To determine the biological relevance of the gain-of-activity mutations, we transformed E. coli with either an empty plasmid or a plasmid encoding YtkR2, C10R5, C10R5 F22T S25G, or C10R5 F22T S25G A40R, and incubated cells on solid medium containing various concentrations of YTM (Fig. 6f and Supplementary Fig. 12). In the absence of YTM, cell growth was unaffected by the protein construct being expressed. In the presence of YTM, YtkR2 provided the greatest resistance, whereas cells containing an empty plasmid were the most sensitive. As in our growth experiments in liquid medium (Fig. 3 and Supplementary Fig. 3), wild-type C10R5 provided little to no resistance to YTM (Fig. 6f and Supplementary Fig. 12).

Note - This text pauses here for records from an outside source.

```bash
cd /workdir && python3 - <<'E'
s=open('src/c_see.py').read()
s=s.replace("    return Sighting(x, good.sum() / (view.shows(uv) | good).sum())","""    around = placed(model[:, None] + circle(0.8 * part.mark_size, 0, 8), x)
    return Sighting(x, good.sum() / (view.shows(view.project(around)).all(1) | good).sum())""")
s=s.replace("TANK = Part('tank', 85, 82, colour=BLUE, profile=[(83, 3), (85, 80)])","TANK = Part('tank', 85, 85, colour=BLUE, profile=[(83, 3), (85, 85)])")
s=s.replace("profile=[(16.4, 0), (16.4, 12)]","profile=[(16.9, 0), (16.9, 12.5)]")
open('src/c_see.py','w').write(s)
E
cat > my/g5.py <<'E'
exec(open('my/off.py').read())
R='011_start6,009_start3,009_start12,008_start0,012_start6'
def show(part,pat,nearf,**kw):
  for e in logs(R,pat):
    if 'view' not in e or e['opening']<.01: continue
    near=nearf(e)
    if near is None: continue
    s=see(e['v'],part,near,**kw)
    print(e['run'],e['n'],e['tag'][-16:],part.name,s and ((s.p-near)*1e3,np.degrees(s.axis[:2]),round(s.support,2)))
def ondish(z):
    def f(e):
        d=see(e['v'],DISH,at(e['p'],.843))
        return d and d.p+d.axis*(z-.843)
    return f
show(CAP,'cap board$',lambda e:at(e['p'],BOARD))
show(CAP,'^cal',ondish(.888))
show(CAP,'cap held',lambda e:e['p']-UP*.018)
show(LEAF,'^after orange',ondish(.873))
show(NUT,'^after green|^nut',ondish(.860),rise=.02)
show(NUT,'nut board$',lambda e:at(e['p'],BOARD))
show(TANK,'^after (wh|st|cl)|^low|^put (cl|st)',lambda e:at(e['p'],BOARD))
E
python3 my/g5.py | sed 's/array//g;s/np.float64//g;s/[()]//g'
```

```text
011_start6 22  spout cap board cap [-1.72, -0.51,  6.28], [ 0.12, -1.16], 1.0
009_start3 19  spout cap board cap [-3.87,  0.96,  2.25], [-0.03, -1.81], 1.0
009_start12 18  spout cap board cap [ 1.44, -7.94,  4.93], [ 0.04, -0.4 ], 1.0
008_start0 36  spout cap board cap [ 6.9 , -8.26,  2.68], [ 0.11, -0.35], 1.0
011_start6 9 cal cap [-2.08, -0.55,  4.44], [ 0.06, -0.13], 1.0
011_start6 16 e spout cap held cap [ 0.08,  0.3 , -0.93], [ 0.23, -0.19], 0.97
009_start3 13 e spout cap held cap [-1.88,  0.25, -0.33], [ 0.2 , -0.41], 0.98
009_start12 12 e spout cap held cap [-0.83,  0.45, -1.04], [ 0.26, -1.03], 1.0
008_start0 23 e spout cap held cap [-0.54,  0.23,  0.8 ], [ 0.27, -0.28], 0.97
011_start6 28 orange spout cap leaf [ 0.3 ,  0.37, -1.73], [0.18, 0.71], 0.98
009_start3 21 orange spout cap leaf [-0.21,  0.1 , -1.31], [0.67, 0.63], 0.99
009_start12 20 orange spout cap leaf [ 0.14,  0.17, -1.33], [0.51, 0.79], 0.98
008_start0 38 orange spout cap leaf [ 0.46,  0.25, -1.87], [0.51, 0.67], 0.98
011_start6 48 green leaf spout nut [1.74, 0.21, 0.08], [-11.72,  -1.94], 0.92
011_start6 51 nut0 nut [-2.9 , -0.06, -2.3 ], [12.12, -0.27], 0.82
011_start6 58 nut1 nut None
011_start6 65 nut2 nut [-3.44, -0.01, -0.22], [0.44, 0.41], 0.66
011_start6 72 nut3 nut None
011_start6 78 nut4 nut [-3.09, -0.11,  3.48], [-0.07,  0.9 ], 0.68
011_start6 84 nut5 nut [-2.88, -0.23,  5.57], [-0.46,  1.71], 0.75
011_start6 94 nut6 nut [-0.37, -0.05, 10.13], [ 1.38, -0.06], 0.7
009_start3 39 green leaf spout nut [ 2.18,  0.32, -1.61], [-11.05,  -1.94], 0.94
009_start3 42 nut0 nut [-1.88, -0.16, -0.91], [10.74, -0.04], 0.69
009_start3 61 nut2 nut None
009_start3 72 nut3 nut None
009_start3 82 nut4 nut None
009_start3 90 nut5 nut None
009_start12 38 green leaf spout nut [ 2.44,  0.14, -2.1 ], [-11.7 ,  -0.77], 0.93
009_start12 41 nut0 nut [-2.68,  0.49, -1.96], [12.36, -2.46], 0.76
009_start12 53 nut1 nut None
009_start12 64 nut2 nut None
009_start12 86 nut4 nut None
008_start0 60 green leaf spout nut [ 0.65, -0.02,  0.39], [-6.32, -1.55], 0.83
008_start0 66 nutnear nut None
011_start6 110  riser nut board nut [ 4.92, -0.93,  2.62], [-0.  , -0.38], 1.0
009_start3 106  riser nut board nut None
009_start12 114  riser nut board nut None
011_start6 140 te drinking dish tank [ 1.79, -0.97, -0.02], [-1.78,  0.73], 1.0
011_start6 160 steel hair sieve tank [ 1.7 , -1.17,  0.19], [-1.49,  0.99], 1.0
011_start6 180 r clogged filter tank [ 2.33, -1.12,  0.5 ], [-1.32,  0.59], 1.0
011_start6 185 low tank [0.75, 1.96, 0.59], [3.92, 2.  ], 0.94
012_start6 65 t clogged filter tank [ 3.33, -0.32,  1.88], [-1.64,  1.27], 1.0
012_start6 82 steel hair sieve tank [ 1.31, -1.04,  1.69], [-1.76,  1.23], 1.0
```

The C10R5 double mutant, however, provided clear resistance, albeit less than YtkR2. Consistent with our YTM-Ade excision assays (Fig. 6d, e), the C10R5 triple mutant provided less resistance than the double mutant, and only arguably provided more resistance than wild-type C10R5 (Fig. 6f and Supplementary Fig. 12). These relatively modest increases in YTM resistance may be limited by a number of factors, including potentially reduced expression and/or solubility of the mutant proteins. Regardless, these cellular results validate our structural and biochemical conclusions, showing homology-based mutations that likely only eliminate steric clashes between C10R5 and YTM—without introducing specific adduct-binding interactions—are able to increase the YTM resistance conferred by C10R5.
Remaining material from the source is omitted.